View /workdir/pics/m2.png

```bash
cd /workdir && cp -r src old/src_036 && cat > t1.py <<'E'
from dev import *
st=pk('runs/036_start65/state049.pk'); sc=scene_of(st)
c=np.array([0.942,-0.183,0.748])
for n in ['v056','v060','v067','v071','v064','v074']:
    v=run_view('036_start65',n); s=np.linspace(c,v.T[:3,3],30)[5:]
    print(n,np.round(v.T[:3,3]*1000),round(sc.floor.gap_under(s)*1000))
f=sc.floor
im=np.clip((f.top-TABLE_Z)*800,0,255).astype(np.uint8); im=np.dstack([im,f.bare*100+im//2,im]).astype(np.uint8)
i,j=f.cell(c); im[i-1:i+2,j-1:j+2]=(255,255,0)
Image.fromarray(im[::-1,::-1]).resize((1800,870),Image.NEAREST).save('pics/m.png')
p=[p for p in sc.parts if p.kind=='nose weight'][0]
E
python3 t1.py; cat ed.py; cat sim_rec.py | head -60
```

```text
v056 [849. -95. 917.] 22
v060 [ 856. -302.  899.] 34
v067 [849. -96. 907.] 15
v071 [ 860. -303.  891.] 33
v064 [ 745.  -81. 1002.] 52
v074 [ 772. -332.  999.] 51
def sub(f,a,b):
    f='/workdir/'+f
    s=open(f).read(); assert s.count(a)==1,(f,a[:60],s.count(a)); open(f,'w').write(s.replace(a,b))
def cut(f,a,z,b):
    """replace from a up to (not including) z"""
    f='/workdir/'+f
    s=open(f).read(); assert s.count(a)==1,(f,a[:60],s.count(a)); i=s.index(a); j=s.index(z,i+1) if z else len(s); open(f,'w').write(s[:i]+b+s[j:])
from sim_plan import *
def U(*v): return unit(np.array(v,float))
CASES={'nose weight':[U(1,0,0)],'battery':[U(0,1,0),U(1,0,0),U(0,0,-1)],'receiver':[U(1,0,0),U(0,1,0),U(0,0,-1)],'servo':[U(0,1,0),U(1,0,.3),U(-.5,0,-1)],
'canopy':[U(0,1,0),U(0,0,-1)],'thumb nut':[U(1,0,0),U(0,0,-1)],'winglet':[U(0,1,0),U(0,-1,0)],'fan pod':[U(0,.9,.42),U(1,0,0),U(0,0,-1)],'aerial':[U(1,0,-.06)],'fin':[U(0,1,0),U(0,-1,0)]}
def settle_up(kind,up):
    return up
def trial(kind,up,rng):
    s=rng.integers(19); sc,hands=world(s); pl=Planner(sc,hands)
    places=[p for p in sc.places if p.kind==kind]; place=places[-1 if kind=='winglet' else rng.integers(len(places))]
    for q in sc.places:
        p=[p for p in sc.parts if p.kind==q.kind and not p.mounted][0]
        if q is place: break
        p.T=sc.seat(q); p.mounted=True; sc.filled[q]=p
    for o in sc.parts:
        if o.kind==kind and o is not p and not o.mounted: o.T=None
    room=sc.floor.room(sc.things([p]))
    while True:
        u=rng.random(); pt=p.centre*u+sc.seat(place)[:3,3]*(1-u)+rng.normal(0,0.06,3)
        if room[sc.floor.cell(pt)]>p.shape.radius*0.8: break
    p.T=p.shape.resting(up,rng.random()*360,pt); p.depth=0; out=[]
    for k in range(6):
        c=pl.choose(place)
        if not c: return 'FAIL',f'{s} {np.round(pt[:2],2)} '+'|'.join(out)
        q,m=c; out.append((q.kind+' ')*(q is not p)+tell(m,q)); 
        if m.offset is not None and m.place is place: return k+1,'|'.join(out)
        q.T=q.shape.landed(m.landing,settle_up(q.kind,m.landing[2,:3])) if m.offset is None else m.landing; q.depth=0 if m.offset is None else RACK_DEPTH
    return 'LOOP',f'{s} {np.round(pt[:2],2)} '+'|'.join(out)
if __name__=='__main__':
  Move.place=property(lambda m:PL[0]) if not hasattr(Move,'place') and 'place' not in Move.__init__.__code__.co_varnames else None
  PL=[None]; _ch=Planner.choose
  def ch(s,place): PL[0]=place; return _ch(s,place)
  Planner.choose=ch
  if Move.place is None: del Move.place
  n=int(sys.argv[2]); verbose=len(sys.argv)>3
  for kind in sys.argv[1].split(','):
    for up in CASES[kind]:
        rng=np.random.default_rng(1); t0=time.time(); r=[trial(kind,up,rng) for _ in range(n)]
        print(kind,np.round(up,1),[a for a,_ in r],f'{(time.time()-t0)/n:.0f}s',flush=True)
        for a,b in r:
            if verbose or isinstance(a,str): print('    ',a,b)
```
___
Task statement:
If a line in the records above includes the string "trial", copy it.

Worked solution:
def trial(kind,up,rng):
        rng=np.random.default_rng(1); t0=time.time(); r=[trial(kind,up,rng) for _ in range(n)]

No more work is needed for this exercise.